According to the court, it is sacrilegious, ill-fated and suicide mission for the Court of Appeal to have departed from various decisions of the Supreme Court that any party in contempt of court ought not to be granted judicial discretion and in this matter Appeal Court is bound to follow Supreme Court final decision.
He said, what is more, the refusal of the Court of Appeal to be bound by the final decision of the Supreme Court is a gross insubordination.
The apex court therefore nullified and set aside the decision of the Appeal Court delivered on June 21, 2018.
On the Supreme Court judgement which voided the congresses of the APC, Senator Magnus Abe said going against a subsisting court order was clear senselessness.
“I am sure that you have all heard of the historic decision of the Supreme Court of the Federal Republic of Nigeria which affirmed the position of the High Court of Rivers State that the action of the party excluding members of this party from the process and depriving them of the constitutional right was wrong; and to do so in the face of a clear order of a court of competent jurisdiction is nothing but senselessness”.
“And so for anybody to continue to parade themselves either as a candidate of the APC arising from a process that has clearly been voided by the Court is nothing but political rascality of the highest order”.
“And I think it is time for right thinking members and leaders of this party to put this whole thing to an end and put the party in a frame to begin our hard-work towards the realization of our dream of taking over Rivers State”.

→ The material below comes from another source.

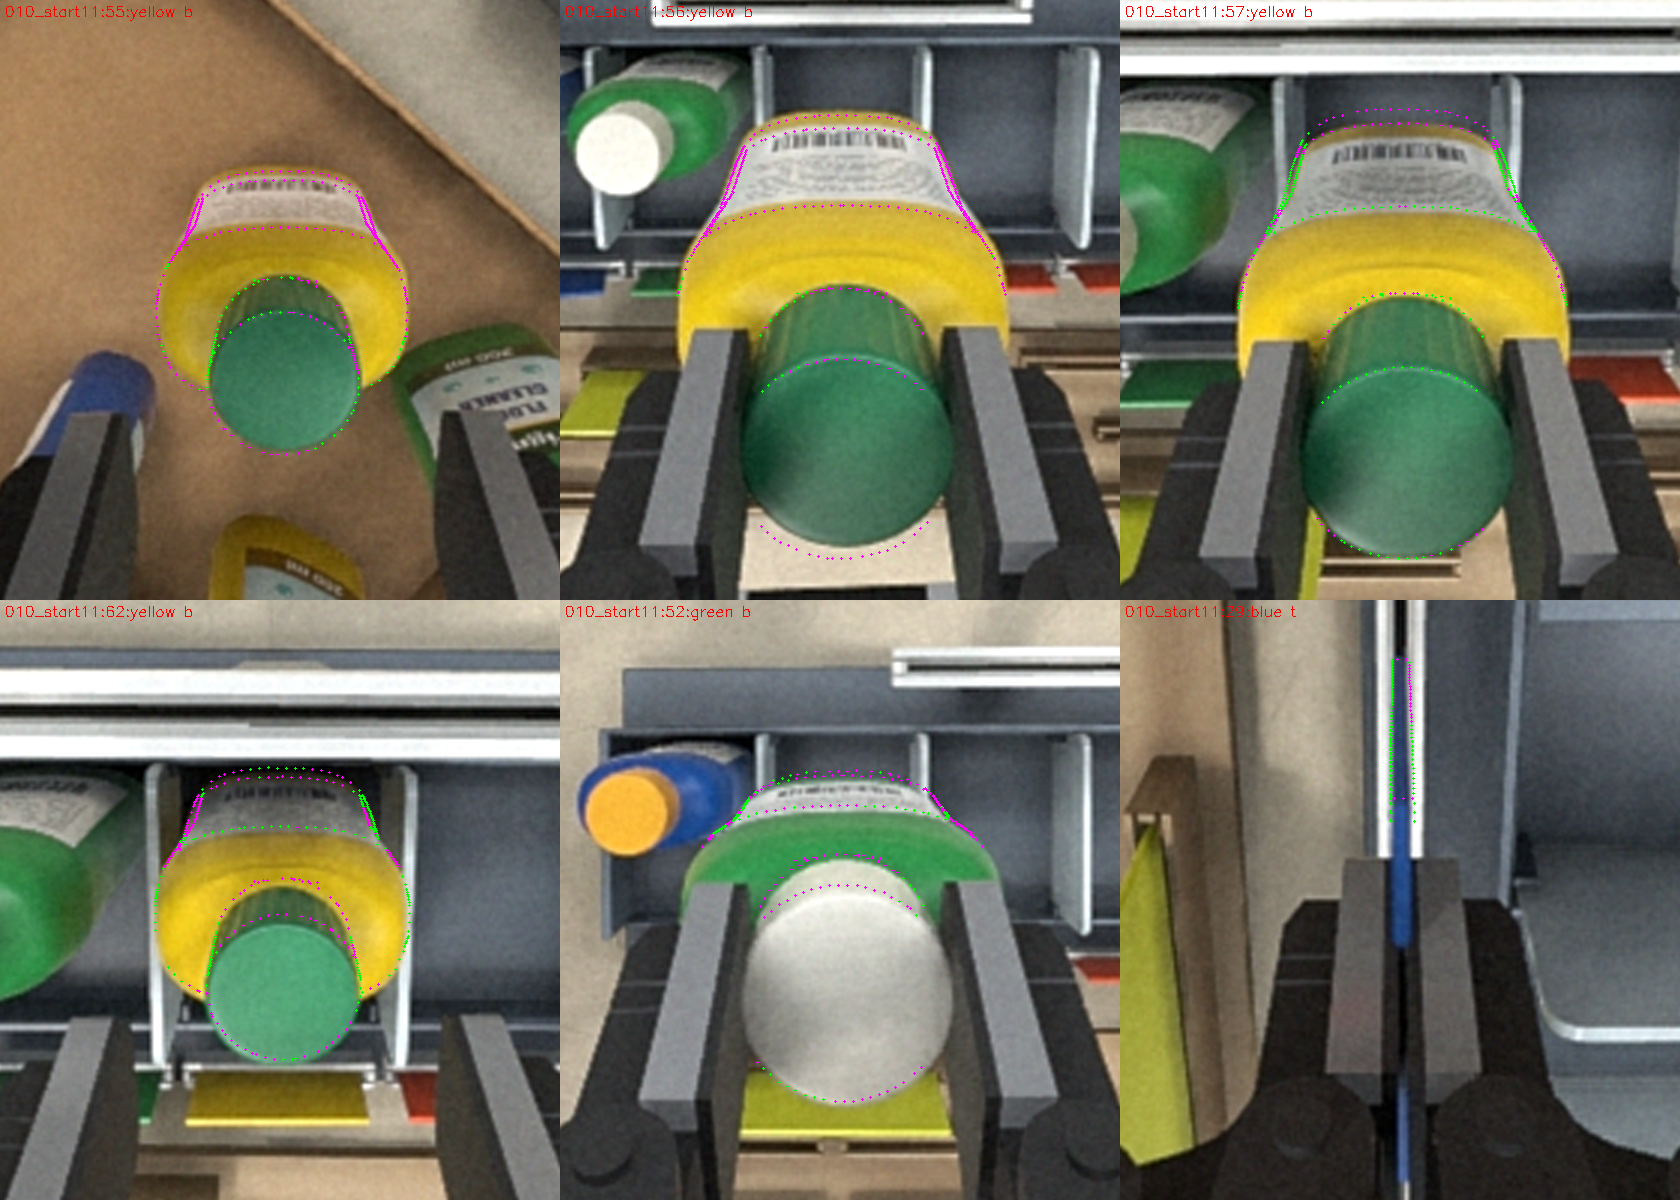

“Luckily the party conducted proper primaries here in Rivers State in the form of the direct primaries. And I believe that the proper thing to do is to do the right thing since the other primary was done in clear violation of an existing order of a Court of Competent Jurisdiction”.
From the foregoing, the Rivers APC seems to have shot itself in the leg for not being able to resolve simple internal wrangling that has metamorphosed into a phenomenon that confounds all political commentators and observers including the almighty INEC.
The Rivers APC to some people, deserves a special place in the Guinness Book of Records, having defiled all known theories in crisis management in the political history of this country.
But suffice to say in the words of Lori Dowdy that, “If it looks like a duck, walks like a duck and talks like a duck, it probably needs a little more time in the microwave”. That may be till 2023 Insha Allah!